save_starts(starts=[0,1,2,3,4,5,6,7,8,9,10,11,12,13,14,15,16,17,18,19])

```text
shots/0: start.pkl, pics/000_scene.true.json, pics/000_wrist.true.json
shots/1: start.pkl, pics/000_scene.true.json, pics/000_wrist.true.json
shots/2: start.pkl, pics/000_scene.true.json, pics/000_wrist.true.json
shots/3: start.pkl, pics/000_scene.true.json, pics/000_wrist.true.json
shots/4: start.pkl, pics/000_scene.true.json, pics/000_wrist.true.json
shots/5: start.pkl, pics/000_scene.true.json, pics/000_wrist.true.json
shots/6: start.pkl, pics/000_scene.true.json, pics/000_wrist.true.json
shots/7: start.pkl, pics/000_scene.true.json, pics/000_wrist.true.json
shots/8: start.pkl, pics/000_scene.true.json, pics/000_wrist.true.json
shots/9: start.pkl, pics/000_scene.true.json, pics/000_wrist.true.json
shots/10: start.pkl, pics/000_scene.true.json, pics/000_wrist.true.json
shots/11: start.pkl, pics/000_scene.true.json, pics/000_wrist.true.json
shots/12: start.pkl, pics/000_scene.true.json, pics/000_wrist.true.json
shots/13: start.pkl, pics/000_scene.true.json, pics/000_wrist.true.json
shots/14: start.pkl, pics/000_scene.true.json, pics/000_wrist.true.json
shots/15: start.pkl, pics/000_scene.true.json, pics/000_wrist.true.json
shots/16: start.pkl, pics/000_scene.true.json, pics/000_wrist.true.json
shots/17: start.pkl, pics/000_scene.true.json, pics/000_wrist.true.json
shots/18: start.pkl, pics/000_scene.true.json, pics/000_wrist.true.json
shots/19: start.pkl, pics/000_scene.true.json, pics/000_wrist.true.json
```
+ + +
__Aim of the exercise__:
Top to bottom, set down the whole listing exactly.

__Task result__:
save_starts(starts=[0,1,2,3,4,5,6,7,8,9,10,11,12,13,14,15,16,17,18,19])

```text
shots/0: start.pkl, pics/000_scene.true.json, pics/000_wrist.true.json
shots/1: start.pkl, pics/000_scene.true.json, pics/000_wrist.true.json
shots/2: start.pkl, pics/000_scene.true.json, pics/000_wrist.true.json
shots/3: start.pkl, pics/000_scene.true.json, pics/000_wrist.true.json
shots/4: start.pkl, pics/000_scene.true.json, pics/000_wrist.true.json
shots/5: start.pkl, pics/000_scene.true.json, pics/000_wrist.true.json
shots/6: start.pkl, pics/000_scene.true.json, pics/000_wrist.true.json
shots/7: start.pkl, pics/000_scene.true.json, pics/000_wrist.true.json
shots/8: start.pkl, pics/000_scene.true.json, pics/000_wrist.true.json
shots/9: start.pkl, pics/000_scene.true.json, pics/000_wrist.true.json
shots/10: start.pkl, pics/000_scene.true.json, pics/000_wrist.true.json
shots/11: start.pkl, pics/000_scene.true.json, pics/000_wrist.true.json
shots/12: start.pkl, pics/000_scene.true.json, pics/000_wrist.true.json
shots/13: start.pkl, pics/000_scene.true.json, pics/000_wrist.true.json
shots/14: start.pkl, pics/000_scene.true.json, pics/000_wrist.true.json
shots/15: start.pkl, pics/000_scene.true.json, pics/000_wrist.true.json
shots/16: start.pkl, pics/000_scene.true.json, pics/000_wrist.true.json
shots/17: start.pkl, pics/000_scene.true.json, pics/000_wrist.true.json
shots/18: start.pkl, pics/000_scene.true.json, pics/000_wrist.true.json
shots/19: start.pkl, pics/000_scene.true.json, pics/000_wrist.true.json
```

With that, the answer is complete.